KNCU
- Newport, Oregon; United States;
- Broadcast area: Central Oregon Coast
- Frequency: 92.7 MHz
- Branding: Fox Sports Newport

Programming
- Format: Sports talk
- Affiliations: Fox Sports Radio

Ownership
- Owner: Stephen Woodward (KORE Broadcasting)
- Sister stations: KCRF-FM

History
- First air date: June 2000
- Former call signs: KBGX (1998–2000)

Technical information
- Licensing authority: FCC
- Facility ID: 81725
- Class: C3
- ERP: 3,800 watts
- HAAT: 256 meters (840 ft)
- Transmitter coordinates: 44°45′22″N 124°02′57″W﻿ / ﻿44.75611°N 124.04917°W

Links
- Public license information: Public file; LMS;
- Website: foxsportsnewport.com

= KNCU =

KNCU (92.7 FM, "Fox Sports Newport") is a radio station licensed to serve Newport, Oregon, United States.
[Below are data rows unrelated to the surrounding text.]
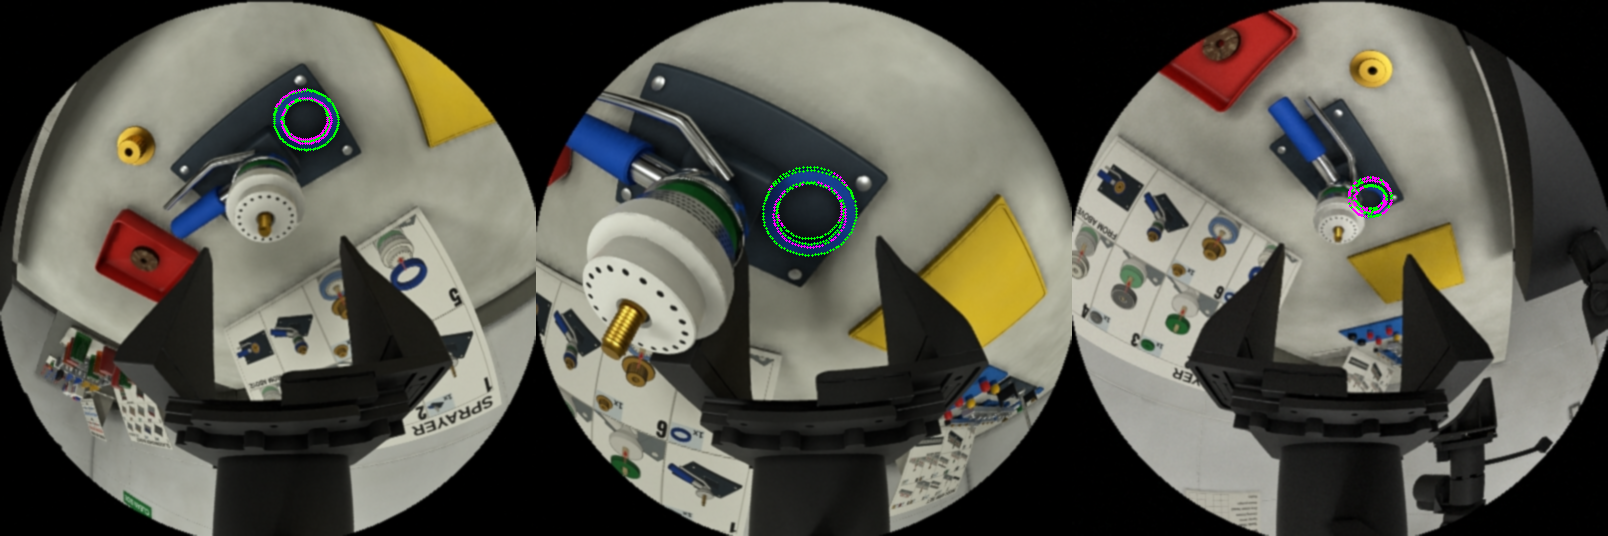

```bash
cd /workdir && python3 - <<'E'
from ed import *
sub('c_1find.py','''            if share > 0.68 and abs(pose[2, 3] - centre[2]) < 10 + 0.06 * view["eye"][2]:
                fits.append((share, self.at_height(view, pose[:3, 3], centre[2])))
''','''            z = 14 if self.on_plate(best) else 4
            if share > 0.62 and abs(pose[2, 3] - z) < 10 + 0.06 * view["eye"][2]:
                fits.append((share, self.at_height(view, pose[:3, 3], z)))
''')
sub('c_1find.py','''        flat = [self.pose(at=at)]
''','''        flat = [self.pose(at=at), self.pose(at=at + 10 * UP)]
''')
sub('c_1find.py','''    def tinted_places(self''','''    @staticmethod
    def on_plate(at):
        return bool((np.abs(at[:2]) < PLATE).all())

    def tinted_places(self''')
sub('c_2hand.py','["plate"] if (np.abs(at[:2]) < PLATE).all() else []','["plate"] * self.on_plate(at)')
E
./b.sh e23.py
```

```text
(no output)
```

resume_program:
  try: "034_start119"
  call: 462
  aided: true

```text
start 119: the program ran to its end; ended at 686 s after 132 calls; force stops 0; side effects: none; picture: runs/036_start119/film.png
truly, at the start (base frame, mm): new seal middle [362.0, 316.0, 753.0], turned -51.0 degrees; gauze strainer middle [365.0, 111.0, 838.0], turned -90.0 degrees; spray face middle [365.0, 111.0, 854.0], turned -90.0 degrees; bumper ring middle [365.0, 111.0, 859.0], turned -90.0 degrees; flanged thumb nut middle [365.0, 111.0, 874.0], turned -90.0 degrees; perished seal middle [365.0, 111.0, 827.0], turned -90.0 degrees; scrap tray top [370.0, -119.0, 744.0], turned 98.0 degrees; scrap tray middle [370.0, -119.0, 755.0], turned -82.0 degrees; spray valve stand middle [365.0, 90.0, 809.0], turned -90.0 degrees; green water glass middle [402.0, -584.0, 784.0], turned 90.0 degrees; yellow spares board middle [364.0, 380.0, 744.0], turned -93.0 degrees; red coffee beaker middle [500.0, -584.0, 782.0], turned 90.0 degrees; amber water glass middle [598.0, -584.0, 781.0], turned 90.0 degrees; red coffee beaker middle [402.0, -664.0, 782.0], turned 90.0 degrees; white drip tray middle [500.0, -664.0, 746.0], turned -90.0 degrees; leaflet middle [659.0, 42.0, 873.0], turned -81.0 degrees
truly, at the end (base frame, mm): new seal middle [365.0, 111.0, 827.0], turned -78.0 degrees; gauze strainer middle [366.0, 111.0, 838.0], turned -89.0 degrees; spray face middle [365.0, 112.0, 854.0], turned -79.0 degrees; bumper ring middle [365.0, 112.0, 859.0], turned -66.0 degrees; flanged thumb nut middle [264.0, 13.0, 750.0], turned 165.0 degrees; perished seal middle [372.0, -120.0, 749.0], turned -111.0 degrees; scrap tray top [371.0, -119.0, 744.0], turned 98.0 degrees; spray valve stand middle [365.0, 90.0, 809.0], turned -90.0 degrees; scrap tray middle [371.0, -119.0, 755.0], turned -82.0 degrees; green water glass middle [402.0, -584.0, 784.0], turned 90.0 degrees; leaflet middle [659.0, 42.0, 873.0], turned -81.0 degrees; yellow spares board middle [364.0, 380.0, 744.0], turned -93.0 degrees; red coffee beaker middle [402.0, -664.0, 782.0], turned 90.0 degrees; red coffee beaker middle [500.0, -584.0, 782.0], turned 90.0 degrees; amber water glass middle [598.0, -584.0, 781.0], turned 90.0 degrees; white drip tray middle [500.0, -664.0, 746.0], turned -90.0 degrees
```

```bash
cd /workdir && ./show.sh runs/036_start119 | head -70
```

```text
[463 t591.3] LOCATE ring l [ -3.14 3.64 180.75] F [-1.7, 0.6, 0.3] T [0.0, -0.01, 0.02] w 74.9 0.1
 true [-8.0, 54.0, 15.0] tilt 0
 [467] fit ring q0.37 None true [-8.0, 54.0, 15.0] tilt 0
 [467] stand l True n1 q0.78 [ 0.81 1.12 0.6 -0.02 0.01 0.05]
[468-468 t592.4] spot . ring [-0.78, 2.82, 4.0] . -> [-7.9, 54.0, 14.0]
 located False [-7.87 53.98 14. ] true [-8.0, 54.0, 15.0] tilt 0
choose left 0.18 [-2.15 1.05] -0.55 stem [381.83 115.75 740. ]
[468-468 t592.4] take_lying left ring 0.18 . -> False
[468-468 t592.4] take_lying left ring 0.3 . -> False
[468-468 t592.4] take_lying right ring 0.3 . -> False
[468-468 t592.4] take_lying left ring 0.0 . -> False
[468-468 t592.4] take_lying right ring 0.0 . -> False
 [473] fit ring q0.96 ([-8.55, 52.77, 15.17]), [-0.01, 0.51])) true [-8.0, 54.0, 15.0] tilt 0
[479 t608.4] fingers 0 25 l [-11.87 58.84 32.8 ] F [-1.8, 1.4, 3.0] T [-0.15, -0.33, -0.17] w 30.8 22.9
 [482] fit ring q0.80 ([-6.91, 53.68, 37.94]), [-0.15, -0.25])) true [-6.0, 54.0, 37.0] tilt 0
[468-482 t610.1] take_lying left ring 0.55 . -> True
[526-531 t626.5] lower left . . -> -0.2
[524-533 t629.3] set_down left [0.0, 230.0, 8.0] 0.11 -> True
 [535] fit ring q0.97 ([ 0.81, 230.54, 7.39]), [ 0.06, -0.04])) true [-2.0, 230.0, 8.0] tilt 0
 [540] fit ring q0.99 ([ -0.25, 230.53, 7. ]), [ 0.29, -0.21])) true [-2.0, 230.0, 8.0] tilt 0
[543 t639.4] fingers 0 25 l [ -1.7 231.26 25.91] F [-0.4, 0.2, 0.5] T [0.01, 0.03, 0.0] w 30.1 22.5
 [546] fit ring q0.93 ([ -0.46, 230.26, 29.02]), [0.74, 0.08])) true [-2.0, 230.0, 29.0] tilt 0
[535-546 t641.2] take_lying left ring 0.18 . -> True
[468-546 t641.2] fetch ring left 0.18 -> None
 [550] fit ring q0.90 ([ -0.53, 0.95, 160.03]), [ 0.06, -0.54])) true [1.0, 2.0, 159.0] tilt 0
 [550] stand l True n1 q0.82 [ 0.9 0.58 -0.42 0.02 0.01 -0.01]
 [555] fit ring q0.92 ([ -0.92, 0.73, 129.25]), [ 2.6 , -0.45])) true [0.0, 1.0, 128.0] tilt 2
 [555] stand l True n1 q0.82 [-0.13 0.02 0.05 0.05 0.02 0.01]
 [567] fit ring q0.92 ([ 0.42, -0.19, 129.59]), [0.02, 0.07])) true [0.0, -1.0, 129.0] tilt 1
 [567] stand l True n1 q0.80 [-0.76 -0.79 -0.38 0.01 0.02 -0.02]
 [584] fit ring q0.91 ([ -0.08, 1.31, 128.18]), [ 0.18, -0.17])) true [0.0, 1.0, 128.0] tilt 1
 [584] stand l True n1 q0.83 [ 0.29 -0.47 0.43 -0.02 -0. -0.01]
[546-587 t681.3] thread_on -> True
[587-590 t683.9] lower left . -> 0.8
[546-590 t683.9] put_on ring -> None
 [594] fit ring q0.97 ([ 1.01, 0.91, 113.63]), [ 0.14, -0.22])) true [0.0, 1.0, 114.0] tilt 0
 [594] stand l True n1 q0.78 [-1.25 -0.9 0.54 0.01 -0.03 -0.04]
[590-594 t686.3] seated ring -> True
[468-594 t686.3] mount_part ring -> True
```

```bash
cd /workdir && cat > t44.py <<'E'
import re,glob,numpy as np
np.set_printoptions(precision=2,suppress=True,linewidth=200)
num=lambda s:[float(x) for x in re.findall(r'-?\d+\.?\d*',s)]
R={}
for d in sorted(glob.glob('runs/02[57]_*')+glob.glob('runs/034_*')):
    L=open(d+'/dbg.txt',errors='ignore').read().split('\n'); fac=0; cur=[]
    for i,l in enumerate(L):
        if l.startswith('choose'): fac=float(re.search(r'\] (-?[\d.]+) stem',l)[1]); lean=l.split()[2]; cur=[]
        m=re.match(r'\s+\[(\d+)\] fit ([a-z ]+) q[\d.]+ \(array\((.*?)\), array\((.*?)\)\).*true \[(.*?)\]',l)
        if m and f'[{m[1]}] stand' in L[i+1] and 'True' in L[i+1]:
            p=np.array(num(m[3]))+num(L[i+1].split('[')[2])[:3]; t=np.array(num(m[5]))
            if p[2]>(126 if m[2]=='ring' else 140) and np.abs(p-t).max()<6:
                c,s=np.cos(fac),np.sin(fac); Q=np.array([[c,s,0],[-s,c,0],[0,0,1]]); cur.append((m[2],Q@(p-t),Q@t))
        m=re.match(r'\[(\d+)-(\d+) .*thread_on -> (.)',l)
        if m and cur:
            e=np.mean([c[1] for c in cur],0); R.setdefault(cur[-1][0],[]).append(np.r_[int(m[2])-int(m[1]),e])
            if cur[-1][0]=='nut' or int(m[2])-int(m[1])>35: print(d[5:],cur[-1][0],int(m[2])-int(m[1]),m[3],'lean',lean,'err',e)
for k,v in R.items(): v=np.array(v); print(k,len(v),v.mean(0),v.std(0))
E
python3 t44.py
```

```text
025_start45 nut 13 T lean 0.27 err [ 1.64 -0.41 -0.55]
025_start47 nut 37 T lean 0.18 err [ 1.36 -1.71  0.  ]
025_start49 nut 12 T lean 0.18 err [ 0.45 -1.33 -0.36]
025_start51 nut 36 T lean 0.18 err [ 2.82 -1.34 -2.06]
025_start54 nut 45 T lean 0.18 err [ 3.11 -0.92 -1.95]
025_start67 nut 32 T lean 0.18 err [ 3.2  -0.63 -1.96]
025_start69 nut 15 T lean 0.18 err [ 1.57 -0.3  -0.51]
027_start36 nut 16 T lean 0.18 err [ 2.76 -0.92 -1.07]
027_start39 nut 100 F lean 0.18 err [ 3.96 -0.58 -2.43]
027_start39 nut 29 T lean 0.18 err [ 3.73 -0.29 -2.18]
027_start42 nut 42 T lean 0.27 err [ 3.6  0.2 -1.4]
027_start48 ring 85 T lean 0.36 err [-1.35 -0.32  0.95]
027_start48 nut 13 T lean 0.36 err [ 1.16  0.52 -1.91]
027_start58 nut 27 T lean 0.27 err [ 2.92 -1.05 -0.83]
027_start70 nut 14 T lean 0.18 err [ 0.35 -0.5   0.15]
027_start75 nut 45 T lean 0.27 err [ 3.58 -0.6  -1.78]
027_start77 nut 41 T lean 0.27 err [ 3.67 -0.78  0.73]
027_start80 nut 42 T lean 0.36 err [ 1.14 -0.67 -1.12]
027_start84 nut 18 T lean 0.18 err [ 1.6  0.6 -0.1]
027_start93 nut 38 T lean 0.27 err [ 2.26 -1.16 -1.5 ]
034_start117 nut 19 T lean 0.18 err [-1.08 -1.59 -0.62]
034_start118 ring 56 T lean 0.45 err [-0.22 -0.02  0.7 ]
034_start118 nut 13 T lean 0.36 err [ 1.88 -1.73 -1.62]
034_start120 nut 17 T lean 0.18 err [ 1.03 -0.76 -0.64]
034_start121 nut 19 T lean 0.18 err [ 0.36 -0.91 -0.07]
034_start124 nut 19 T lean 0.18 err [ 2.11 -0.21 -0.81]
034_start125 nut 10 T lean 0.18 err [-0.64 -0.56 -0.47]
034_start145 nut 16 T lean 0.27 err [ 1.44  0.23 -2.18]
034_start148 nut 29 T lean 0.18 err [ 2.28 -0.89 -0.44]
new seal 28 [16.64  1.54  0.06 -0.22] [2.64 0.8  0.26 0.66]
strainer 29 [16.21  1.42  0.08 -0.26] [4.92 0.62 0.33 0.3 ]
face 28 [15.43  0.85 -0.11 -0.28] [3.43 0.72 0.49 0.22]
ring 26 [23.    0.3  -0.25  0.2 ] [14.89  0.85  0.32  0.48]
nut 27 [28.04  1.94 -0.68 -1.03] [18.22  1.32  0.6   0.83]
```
The station is owned by KORE Broadcasting.

==History==
This station received its original construction permit from the Federal Communications Commission on April 16, 1998. The new station was assigned the KBGX call sign by the FCC on July 17, 1998. KBGX received its license to cover from the FCC on May 30, 2000, and signed on that June with country music supplied by Westwood One. The station initially applied for new call letters KNUU, and was assigned KNCU by the FCC on August 30, 2000.

In October 2000, Yaquina Bay Communications, Inc., reached an agreement to sell this station to Pacific West Broadcasting, Inc. The deal was approved by the FCC on October 27, 2000, and the transaction was consummated on November 15, 2000.

KNCU, along with its sister stations (KNPT in Newport, KBCH and KCRF-FM in Lincoln City, and KWDP in Waldport), shut down on December 31, 2023. The closure followed the August foreclosure of the stations' studios, which were sold to Oregon Coast Bank in a sheriff's sale on December 5.

Previous logo

On June 27, 2025, KNCU flipped to sports under the branding "Fox Sports Newport".

==Programming==
KNCU broadcasts a sports talk format with some programming provided by Fox Sports Radio.